Auch wenn wir unser Zimmer beziehungsweise unseren Pool nur ungern verlassen haben – eigentlich waren wir ja für die Safari da. Man muss wissen, dass es in Südafrika die „Big 5“ nicht in freier Wildbahn gibt (wie z.B. in Kenia oder Namibia), sondern nur in geschlossenen Safari-Parks. Die Tiere sind also eingezäunt, allerdings sind die meisten Game Lodges so groß, dass man das überhaupt nicht merkt. Das Botlierskop Private Game Reserve umfasst 4.200 Hektar und beheimatet vier der „Big 5“ (Nashörner, Elefanten, Büffel und Löwen). Daneben noch unzählige andere Tiere wie Nilpferde, Geparden, Zebras, Giraffen oder Impalas. Man kann zwischen verschiedenen Safaris wählen. Wir entschieden uns an Tag 2 für eine klassische Safari mit Jeep und an Tag 3 für eine Pferde-Safari. Ich würde jedem empfehlen, beides zu machen, denn die zwei Safaris könnten unterschiedlicher (und toller) nicht sein.


Jeep-Safari


Im Jeep sitzt man gemütlich, fährt durch das Reservat, bleibt immer wieder stehen und lässt sich vom Guide alles erklären (hier ein Shoutout an unseren super Guide Jaym). Zwischendurch gibt es eine Pause, wo man aus dem Auto steigt, etwas zu trinken und eine Kleinigkeit zu essen bekommt. In unserem Fall war die Pause das Highlight des ganzen Ausflugs, weil wir nur ein paar Meter neben einem Nashorn und seinem zwei Wochen alten Baby standen. Ein unvergessliches Erlebnis!




Pferde-Safari


Am darauffolgenden Tag buchten wir eine Horseback-Safari. Das Tolle daran: Man entdeckt nochmal ganz andere Ecken, weil man querfeldein durch das Reserve reiten kann und den Tieren noch viel näher kommt als mit dem Auto. Hierfür muss man übrigens keine Reiterfahrung haben. Die Horseback-Safari findet in kleinen Gruppen statt (wir waren zu dritt) und werden von einem professionellen Guide geführt, der genau weiß, wo sich die Tiere verstecken und wie man sich verhalten muss. Wir haben uns für einen zweistündigen Ausritt entschieden, man kann aber auch nur eine Stunde oder noch länger buchen. Zwei Stunden waren für uns (und unseren Hintern) absolut ausreichend. Wem gemütliches Reiten zu langweilig ist, kann auch eine Horseback-Safari für erfahrene Reiter buchen. Diese sind in der Regel etwas länger und man kann zwischendurch auch mal galoppieren.



Kosten und Infos


Kommen wir nun zum spannenden Teil. Was hat der Spaß gekostet, was würde ich beim nächsten Mal nicht mehr machen und was auf jeden Fall?

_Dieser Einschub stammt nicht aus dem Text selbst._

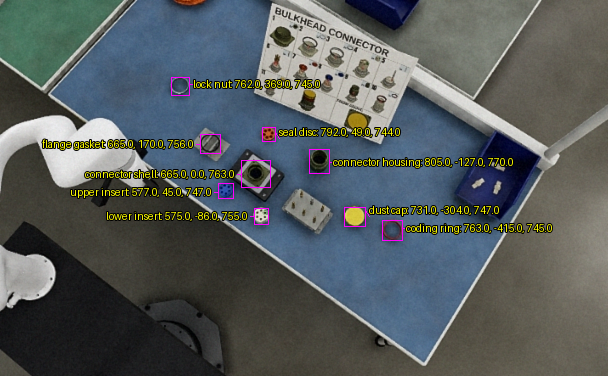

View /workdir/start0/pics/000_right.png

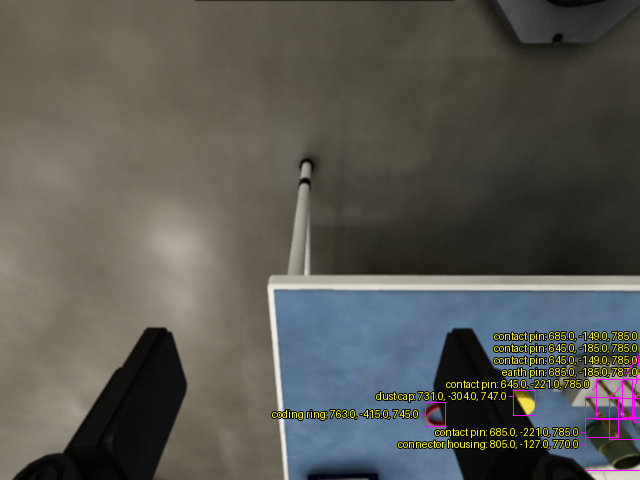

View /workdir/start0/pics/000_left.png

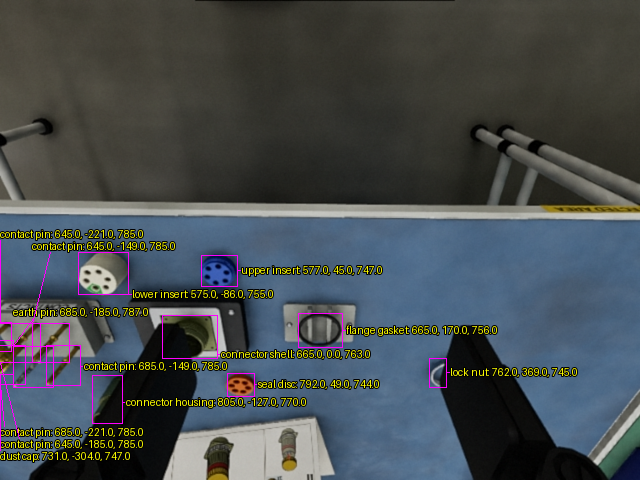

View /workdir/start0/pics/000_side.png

Grundsätzlich sei gesagt: In Südafrika ist alles sehr günstig, weshalb man wirklich viel für sein Geld bekommt. Deshalb haben wir uns auch richtig gegönnt und keine zwei Sekunden darüber nachgedacht, ob wir wirklich das teurere Zimmer buchen sollen. Trotzdem gibt es eine Sache, die ich nicht mehr buchen würde. Nämlich die Vollpension. Die ersten zwei Nächte hatte ich ja bereits vorher gebucht und direkt das All-inclusive-Paket genommen. Schließlich ist man dort total abgeschieden und hat z.B. nicht die Möglichkeit, mal schnell woanders essen zu gehen. Deswegen war es für mich nur logisch, neben dem Zimmer auch gleich noch Frühstück, Mittagessen und Abendessen inkludiert zu haben, ohne vor Ort noch mit zusätzlichen Kosten rechnen zu müssen. Ein Trugschluss, denn tatsächlich haben wir, zumindest was das Essen angeht, nicht mal ansatzweise alles ausgekostet. Die Portionen sind nämlich sehr groß, sodass wir nie ein Mittagessen oder das gesamte 3-Gänge-Menü am Abend gebraucht haben. Demnach würde ich empfehlen, nur Zimmer mit Frühstück zu buchen und dann a la Carte zu bestellen. Die Getränke zahlt man sowieso extra und so kann man nur so viel bestellen, wie man tatsächlich braucht.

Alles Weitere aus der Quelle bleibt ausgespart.